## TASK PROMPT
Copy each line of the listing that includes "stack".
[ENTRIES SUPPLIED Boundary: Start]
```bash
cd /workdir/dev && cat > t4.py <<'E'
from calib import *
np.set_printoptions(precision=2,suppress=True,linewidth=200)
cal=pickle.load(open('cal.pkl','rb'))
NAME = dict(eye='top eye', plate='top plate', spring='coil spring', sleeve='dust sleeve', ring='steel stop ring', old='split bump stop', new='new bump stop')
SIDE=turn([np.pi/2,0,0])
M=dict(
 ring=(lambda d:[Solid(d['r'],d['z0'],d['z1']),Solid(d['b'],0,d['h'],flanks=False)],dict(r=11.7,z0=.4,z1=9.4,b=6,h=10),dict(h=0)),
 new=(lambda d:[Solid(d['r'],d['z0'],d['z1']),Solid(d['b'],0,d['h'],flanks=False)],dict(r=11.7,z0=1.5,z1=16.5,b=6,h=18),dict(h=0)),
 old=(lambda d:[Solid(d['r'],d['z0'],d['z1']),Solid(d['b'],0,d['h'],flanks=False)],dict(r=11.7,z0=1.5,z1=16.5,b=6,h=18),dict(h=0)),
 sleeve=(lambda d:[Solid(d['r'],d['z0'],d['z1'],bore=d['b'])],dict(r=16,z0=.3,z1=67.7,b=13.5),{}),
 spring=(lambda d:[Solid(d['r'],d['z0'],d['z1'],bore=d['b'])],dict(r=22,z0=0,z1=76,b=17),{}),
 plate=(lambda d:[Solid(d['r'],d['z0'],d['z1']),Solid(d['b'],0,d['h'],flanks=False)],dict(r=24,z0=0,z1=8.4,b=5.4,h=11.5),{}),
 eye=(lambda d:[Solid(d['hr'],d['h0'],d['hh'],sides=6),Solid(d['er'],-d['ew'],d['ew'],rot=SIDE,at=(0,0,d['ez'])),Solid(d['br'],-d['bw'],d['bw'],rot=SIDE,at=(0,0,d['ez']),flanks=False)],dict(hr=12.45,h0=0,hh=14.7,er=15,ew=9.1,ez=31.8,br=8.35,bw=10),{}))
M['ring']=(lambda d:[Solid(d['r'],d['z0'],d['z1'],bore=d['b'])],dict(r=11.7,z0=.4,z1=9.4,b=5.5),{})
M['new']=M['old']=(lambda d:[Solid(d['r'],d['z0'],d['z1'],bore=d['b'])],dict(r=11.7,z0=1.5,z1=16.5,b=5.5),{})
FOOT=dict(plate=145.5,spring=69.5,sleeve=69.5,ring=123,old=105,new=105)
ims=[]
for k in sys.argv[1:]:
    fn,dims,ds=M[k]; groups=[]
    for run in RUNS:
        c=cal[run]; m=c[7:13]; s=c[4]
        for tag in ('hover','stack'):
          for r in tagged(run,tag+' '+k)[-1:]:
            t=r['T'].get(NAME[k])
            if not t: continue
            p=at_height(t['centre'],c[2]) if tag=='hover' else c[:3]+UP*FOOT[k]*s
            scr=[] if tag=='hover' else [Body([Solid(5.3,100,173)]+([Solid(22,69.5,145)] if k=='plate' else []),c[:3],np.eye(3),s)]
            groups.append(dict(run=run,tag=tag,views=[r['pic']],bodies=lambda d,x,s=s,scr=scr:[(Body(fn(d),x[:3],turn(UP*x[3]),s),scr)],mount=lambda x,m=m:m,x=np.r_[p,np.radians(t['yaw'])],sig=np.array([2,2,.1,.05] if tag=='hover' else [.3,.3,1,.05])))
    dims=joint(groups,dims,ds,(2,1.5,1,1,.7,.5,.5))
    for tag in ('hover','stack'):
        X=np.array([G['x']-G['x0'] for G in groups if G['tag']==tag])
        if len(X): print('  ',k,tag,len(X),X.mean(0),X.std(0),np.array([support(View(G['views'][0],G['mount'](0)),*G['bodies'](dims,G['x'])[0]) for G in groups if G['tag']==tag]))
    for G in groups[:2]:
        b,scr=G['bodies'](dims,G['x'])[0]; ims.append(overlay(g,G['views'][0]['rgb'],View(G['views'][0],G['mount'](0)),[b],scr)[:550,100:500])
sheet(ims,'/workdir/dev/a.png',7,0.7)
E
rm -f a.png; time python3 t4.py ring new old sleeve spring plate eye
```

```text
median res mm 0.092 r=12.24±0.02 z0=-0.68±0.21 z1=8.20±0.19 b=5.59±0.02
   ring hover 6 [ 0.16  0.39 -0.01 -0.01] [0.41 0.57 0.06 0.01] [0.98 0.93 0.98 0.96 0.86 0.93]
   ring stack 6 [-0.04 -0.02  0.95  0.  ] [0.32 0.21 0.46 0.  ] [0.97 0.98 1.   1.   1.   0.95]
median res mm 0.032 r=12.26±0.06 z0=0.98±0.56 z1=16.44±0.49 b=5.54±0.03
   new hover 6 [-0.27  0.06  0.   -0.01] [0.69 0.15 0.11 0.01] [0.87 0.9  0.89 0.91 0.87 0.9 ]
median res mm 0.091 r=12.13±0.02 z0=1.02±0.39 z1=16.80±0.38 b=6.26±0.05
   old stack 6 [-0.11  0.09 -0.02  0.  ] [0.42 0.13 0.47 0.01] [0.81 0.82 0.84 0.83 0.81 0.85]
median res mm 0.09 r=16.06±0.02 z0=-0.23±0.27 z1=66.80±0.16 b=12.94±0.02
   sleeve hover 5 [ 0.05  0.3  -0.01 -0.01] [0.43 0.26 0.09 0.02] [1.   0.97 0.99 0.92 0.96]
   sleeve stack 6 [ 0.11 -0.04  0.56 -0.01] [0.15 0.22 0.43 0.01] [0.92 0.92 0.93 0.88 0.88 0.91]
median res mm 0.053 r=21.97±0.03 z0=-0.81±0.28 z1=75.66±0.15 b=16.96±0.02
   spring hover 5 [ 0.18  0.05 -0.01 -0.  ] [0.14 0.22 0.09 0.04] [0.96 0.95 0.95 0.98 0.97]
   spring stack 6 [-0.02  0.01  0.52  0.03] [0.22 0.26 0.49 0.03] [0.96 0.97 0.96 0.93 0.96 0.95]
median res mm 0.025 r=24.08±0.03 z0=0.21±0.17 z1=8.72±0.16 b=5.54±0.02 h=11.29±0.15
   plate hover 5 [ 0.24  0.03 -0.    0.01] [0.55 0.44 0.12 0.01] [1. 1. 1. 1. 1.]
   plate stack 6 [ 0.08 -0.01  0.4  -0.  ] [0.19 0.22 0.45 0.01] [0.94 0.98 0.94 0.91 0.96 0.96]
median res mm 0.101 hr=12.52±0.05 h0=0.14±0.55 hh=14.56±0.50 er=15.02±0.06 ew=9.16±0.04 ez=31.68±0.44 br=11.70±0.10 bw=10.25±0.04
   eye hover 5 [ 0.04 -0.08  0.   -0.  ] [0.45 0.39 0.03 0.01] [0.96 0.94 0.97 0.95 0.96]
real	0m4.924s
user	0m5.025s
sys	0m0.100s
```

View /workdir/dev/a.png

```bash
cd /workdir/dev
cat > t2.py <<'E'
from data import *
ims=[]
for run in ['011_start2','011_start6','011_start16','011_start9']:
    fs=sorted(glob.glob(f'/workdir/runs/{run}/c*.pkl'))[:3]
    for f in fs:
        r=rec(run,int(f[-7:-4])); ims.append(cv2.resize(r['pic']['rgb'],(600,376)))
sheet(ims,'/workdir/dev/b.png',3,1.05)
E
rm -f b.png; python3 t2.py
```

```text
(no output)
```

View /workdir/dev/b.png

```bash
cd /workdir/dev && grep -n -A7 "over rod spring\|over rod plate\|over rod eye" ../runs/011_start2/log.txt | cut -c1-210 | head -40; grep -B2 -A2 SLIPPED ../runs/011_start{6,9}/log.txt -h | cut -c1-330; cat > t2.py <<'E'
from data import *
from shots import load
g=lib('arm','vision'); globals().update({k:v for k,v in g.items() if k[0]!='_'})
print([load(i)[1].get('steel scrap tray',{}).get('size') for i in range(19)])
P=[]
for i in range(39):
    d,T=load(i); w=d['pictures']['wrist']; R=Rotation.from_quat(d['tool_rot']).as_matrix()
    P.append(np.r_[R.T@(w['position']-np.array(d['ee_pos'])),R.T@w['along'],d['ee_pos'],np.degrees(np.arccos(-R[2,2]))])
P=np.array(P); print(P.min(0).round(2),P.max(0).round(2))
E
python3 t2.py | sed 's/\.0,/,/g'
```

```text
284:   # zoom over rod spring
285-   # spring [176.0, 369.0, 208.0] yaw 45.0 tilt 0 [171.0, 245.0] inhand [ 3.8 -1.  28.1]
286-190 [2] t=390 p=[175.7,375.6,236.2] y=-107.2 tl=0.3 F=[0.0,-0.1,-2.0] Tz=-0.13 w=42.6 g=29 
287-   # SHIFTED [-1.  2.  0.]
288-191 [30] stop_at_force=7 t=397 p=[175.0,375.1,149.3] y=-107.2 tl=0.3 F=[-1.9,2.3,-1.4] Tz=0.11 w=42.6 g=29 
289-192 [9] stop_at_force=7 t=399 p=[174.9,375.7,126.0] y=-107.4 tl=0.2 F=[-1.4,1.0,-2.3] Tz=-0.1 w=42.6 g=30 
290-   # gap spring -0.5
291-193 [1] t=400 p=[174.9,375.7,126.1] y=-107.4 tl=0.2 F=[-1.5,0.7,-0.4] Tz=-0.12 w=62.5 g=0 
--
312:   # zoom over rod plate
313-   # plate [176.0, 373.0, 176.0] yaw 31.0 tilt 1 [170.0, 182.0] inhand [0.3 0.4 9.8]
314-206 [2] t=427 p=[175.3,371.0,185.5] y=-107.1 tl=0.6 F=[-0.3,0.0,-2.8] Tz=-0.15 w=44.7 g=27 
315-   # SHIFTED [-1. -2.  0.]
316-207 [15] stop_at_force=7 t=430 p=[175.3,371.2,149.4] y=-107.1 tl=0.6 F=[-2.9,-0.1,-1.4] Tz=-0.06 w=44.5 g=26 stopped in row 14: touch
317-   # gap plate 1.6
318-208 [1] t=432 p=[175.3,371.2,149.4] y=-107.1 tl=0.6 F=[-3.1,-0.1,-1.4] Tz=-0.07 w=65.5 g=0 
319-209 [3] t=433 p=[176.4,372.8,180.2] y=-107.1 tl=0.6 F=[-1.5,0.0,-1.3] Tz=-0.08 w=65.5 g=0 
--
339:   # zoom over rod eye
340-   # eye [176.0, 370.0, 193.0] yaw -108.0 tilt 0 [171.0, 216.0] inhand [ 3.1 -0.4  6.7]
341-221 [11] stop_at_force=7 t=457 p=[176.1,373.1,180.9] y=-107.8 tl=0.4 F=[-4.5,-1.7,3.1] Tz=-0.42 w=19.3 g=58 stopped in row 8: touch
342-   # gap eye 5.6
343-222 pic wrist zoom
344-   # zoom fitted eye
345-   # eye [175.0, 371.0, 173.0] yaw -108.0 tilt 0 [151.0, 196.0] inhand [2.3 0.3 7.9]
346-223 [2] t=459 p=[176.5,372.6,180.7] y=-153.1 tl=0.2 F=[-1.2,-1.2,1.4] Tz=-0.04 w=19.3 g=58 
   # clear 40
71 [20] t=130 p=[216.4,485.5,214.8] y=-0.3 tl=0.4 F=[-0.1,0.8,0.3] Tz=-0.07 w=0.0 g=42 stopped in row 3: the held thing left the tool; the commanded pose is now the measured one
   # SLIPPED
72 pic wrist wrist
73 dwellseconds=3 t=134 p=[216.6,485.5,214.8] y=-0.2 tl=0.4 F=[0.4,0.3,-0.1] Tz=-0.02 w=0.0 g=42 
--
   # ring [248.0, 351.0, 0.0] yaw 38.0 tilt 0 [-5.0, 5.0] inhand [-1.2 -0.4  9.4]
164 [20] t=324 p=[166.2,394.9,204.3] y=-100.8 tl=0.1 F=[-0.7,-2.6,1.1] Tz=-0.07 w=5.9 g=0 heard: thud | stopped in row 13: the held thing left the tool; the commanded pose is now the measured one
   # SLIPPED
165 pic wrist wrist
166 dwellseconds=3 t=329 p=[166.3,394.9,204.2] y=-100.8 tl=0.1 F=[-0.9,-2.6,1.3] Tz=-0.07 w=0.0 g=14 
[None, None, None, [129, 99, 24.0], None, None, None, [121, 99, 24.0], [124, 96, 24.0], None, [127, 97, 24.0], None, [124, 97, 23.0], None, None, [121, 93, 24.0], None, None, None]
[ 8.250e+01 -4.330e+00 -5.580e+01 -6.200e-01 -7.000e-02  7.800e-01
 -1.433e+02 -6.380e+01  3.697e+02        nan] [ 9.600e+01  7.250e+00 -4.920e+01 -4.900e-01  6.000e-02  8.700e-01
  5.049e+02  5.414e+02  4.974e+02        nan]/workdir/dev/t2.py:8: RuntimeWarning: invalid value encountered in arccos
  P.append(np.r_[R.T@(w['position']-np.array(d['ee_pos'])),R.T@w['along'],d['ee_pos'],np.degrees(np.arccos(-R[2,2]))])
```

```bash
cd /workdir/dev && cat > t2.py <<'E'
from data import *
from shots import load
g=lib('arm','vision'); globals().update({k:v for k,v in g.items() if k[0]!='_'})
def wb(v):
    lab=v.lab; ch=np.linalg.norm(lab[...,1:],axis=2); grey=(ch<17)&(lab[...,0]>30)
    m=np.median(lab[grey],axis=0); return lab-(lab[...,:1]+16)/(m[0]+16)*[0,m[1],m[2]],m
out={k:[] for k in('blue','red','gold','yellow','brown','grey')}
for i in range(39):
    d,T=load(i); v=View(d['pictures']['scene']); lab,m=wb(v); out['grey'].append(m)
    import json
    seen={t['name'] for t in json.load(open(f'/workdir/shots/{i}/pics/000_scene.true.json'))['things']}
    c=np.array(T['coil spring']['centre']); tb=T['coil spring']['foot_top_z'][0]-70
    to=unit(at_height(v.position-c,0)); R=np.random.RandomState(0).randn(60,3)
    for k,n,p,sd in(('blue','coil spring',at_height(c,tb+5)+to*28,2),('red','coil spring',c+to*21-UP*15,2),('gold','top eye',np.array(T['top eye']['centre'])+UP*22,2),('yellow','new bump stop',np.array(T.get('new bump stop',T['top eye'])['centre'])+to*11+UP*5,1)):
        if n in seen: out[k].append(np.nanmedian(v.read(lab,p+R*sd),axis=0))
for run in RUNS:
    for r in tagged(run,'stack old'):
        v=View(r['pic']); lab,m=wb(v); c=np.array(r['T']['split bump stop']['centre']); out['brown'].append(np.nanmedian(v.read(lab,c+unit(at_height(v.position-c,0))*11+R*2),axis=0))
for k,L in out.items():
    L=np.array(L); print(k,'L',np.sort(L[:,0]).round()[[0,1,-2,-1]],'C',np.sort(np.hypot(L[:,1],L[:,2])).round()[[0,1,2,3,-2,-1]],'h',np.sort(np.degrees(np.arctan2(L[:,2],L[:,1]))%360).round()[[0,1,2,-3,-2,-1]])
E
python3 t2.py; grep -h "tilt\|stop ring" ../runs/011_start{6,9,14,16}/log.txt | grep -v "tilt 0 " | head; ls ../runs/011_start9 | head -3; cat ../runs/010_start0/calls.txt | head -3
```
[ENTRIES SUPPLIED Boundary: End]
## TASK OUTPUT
        for tag in ('hover','stack'):
    for tag in ('hover','stack'):
   ring stack 6 [-0.04 -0.02  0.95  0.  ] [0.32 0.21 0.46 0.  ] [0.97 0.98 1.   1.   1.   0.95]
   old stack 6 [-0.11  0.09 -0.02  0.  ] [0.42 0.13 0.47 0.01] [0.81 0.82 0.84 0.83 0.81 0.85]
   sleeve stack 6 [ 0.11 -0.04  0.56 -0.01] [0.15 0.22 0.43 0.01] [0.92 0.92 0.93 0.88 0.88 0.91]
   spring stack 6 [-0.02  0.01  0.52  0.03] [0.22 0.26 0.49 0.03] [0.96 0.97 0.96 0.93 0.96 0.95]
   plate stack 6 [ 0.08 -0.01  0.4  -0.  ] [0.19 0.22 0.45 0.01] [0.94 0.98 0.94 0.91 0.96 0.96]
    for r in tagged(run,'stack old'):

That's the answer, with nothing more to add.